Pindor sneered. “Greeks. Always think they know everything.”
“What’s the story?” Marika asked.
“According to Greek myths, there was a monstrous Sphinx guarding the city of Thebes.”
Marika nodded. “Like the one guarding Ankh Tawy.”
“That’s right. The Sphinx would ask a traveler a riddle before allowing the stranger into the city. If you got it wrong, she would strangle you and eat you.”
“Oh, great …” Pindor moaned.
Marika waved him silent. “What was the riddle?”
“That changes depending on the story.” Jake took a moment to remember the most common version. “‘What creature walks on four legs in the morning, two at midday, and three in the evening … and the more legs it has the weaker it is?’”
He stared around to see if anyone could solve the riddle. He was about to give away the answer when Bach’uuk pointed to Jake. “You! Or us. We crawl when we’re babes, walk on two legs in the middle of our ages, and use a staff or crutch—a third leg—when we get old.”
“You got it!” Jake said. “And the more legs you have—as a baby or an old man—the weaker you are.”
Marika clapped her hands, delighted. “Tell us another one.”
He knew there was another riddle tied to that myth. He had to rack his brain. “Okay. ‘There are two sisters. One gave birth to the other, and the other gave birth to the first. Who are they?’”
Pindor crossed his arms. “I don’t know, but that’s just sick.”
Jake glanced to Bach’uuk. His brow was furrowed in concentration, but finally he shrugged, giving up.
“It’s night and day,” he said.
Marika smiled. “Day leads to night, and night leads to day.”

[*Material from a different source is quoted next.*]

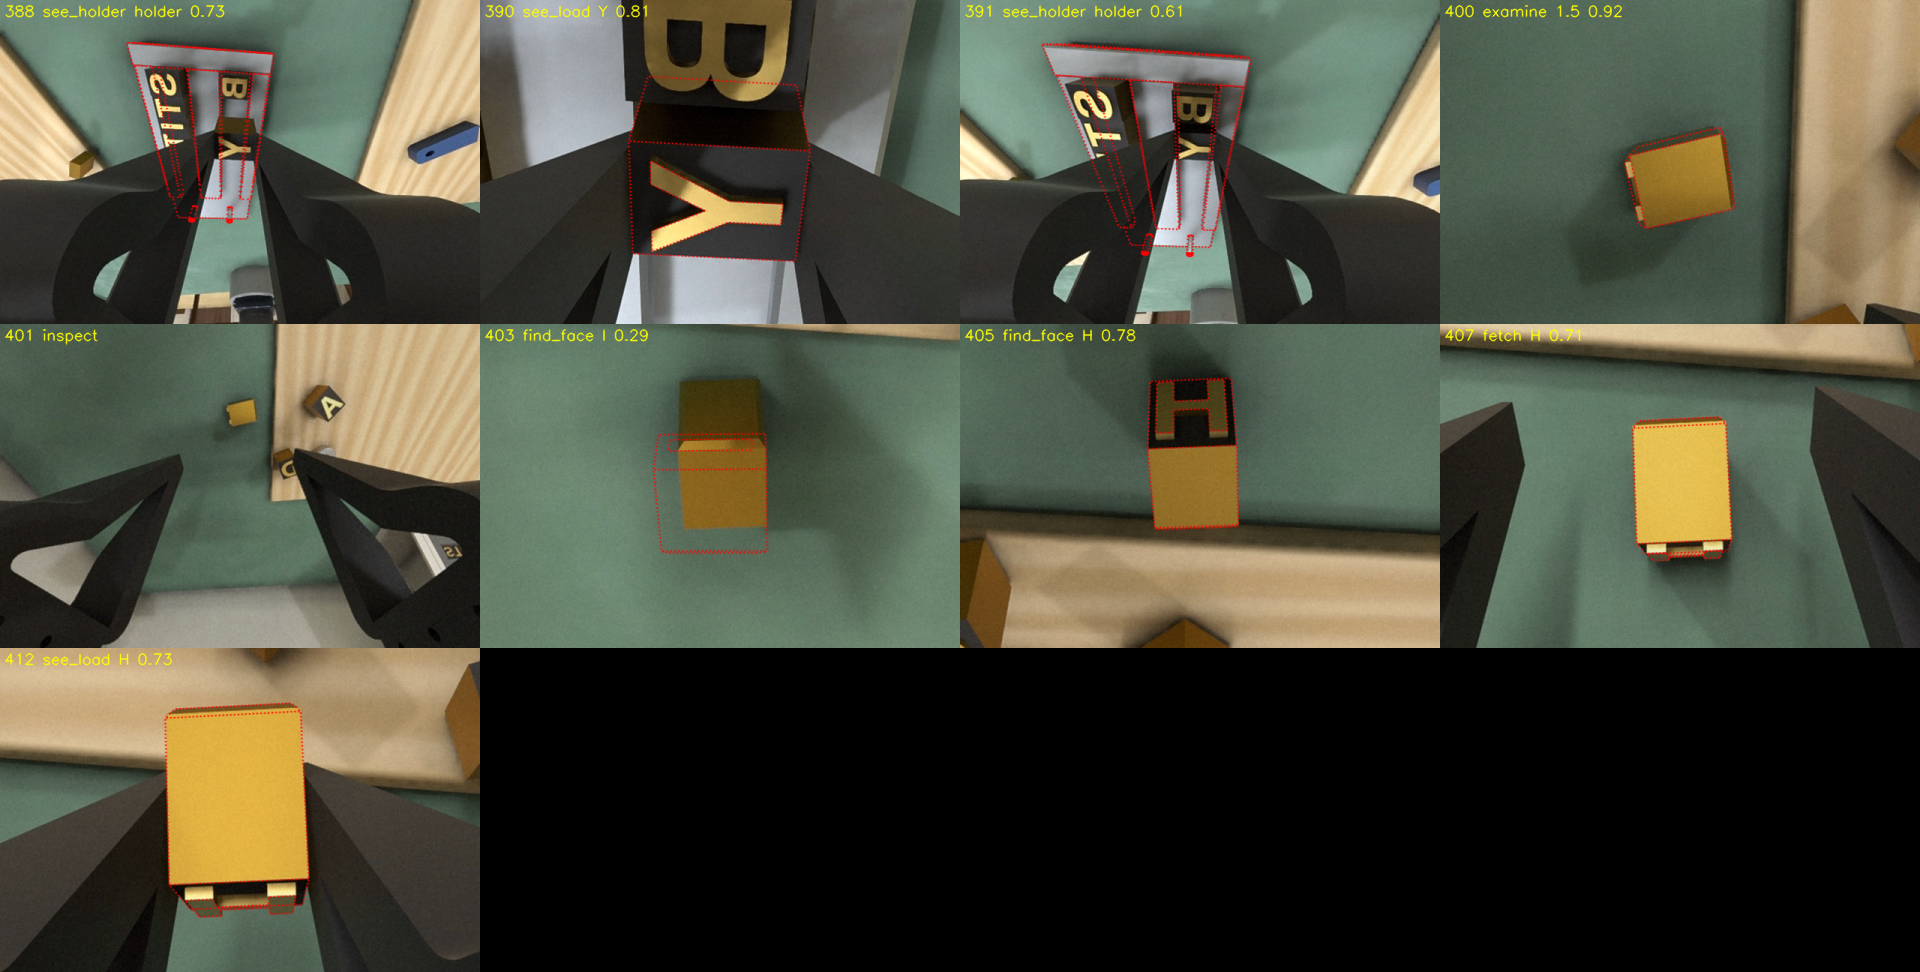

Pindor still wasn’t happy. “That’s cheating.”
Bach’uuk didn’t look any happier. In fact, he looked worried.
“What’s wrong?” Jake asked.
“Those riddles,” he said. “They both speak of the passing of time.”
Jake stood straighter. Bach’uuk was right. Time was the crux of everything: the mysterious crystals were called timestones, his mother could be trapped in the past, and now the riddles of the Sphinx. He sensed something important behind this realization.
But before he could ponder it, the ship suddenly rolled and threw them all toward the door. Shouts and horns blared from up top.
Jake helped Marika back to her feet—only to be thrown in the opposite direction.
As they crashed into a heap, Pindor yelled. “What’s happening?”
The answer came from the doorway. Nefertiti stood braced there. Her words offered no comfort.
“We’re under attack!”
24
FOREST OF FLAMES
Jake burst topside into chaos.
The crew ran all about, readying the ship for battle. Swords and axes were being handed out. Teams assembled giant crossbows as large as cannons to the port and starboard sides. Others cranked an even larger catapult into position at the prow.
What was going on?
He searched all around looking for the enemy but saw no threat.
“Follow me!” Nefertiti said, and led Jake and the others toward the stern, where Horus, Politor, and Shaduf had their heads bent together.
As Jake climbed the flight of steps to the raised deck, he finally saw what had the crew in a frenzy. A huge ship flew a half mile behind them, silhouetted against the sinking sun.
Jake hurried to the rail to get a better look. He had seen the ship before at the airfield. With three massive balloons and a battleship-sized deck, it was the royal barge.
Shaduf joined them. “Looks like Kree and the rest of his black-robed ilk grew wings.”